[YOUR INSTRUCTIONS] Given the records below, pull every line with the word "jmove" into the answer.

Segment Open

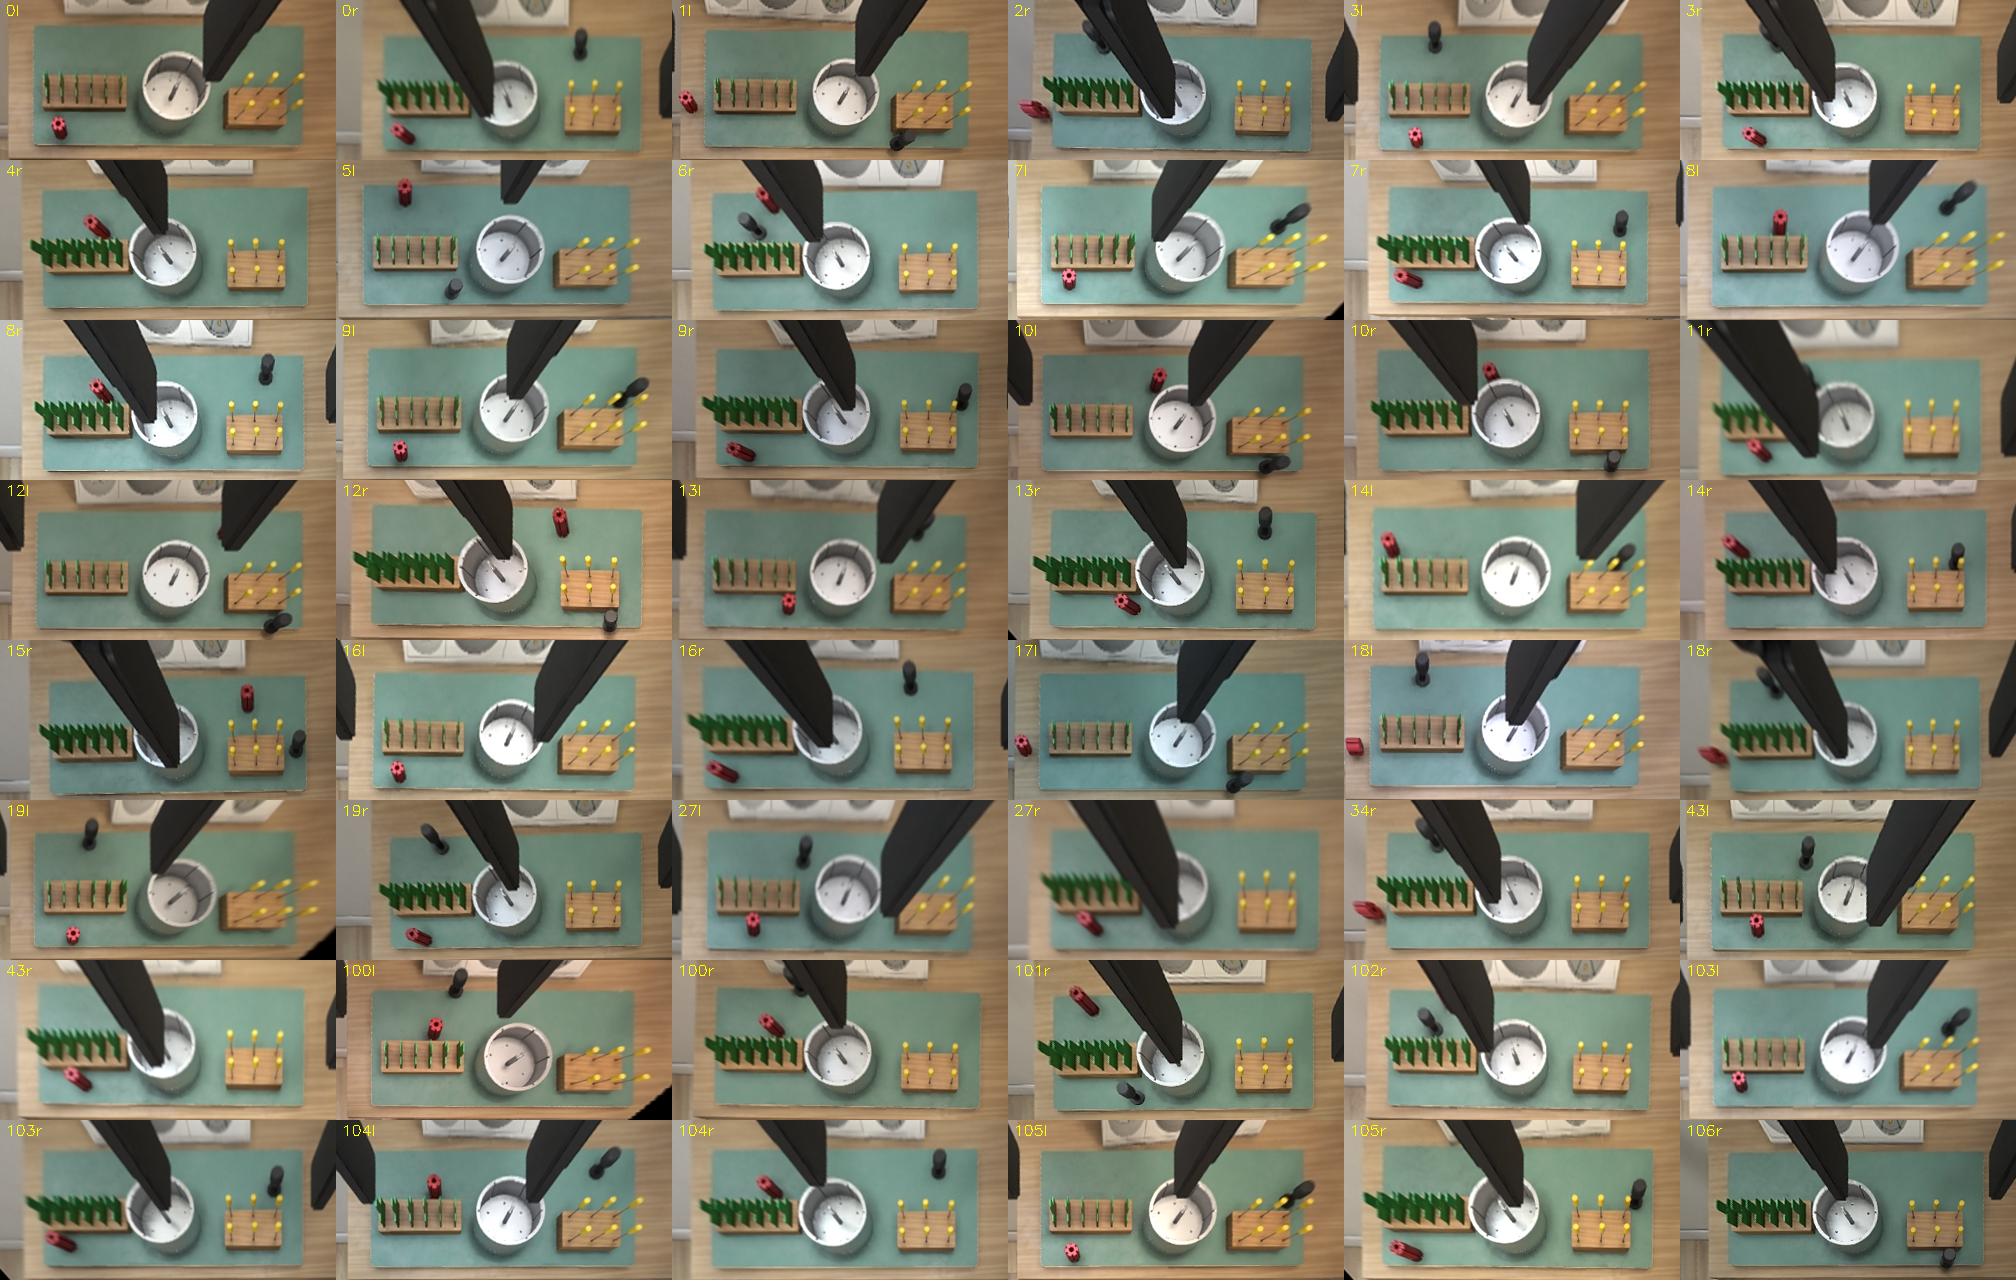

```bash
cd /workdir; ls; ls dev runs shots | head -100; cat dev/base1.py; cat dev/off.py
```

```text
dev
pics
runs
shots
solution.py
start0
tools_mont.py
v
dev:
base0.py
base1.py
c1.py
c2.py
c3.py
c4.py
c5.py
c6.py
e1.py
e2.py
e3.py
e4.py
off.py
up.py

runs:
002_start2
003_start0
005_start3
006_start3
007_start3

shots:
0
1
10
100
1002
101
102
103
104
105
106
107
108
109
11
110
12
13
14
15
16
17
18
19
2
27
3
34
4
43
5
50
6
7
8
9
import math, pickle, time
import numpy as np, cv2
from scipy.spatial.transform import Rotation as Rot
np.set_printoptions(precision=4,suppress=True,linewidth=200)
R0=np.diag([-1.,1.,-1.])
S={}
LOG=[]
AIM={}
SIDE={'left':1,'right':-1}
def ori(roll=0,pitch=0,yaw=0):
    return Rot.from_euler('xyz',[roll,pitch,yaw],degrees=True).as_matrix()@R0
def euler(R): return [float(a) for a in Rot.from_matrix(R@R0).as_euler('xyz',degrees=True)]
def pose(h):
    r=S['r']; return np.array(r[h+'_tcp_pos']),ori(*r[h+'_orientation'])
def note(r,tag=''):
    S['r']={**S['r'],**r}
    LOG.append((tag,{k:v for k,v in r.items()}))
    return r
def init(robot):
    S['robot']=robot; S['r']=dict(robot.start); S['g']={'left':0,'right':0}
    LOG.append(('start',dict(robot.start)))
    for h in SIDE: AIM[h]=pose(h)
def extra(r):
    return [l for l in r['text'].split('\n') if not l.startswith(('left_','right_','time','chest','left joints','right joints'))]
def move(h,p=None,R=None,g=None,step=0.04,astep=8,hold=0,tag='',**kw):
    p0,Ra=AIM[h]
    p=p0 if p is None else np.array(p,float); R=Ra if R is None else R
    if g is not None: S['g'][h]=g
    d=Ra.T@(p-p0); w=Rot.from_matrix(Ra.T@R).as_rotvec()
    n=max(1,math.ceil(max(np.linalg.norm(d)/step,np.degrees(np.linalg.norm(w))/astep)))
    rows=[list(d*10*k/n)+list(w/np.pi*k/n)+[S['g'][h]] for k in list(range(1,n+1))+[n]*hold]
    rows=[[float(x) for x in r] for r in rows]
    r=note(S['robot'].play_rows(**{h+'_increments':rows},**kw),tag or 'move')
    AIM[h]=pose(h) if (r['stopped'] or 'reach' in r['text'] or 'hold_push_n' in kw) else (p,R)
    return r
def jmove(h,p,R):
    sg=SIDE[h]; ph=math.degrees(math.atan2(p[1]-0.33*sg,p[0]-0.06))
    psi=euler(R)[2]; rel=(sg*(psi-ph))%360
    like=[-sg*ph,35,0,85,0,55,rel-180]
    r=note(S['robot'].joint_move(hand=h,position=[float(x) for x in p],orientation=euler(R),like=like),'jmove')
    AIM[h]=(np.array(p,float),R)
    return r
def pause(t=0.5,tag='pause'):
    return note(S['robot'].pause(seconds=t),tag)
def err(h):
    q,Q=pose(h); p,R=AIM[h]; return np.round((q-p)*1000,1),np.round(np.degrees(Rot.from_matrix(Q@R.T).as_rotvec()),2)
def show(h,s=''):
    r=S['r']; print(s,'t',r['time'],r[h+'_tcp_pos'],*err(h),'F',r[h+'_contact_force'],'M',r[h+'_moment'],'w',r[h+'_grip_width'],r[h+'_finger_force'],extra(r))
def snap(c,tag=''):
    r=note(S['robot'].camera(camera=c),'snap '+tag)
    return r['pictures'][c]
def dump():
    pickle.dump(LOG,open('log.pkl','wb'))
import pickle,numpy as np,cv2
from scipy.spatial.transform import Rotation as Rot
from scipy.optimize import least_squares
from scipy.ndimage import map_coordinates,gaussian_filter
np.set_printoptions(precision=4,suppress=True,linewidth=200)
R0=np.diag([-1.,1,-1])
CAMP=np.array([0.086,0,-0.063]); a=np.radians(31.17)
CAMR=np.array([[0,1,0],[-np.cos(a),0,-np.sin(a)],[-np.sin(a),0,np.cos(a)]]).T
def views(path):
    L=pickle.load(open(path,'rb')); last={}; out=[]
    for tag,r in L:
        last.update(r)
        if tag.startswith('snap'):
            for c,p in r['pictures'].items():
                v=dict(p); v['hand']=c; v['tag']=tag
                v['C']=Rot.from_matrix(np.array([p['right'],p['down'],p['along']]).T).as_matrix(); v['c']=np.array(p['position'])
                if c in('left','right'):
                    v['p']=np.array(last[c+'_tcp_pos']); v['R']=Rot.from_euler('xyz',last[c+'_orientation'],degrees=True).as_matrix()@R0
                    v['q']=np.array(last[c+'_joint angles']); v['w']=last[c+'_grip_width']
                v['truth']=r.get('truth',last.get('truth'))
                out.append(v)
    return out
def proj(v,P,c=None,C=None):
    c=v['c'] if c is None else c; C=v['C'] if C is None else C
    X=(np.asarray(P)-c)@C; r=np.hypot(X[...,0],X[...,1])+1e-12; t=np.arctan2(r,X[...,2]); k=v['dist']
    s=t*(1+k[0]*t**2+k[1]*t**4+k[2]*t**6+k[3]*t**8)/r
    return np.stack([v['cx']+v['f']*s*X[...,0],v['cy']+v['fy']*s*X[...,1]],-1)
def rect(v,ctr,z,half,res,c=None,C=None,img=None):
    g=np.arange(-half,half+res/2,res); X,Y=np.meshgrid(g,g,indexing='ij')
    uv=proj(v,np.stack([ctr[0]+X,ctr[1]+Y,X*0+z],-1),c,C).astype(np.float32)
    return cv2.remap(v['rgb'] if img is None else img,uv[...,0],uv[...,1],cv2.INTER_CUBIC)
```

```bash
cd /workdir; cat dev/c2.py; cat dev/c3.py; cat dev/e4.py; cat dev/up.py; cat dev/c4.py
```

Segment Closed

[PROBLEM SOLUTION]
def jmove(h,p,R):
    r=note(S['robot'].joint_move(hand=h,position=[float(x) for x in p],orientation=euler(R),like=like),'jmove')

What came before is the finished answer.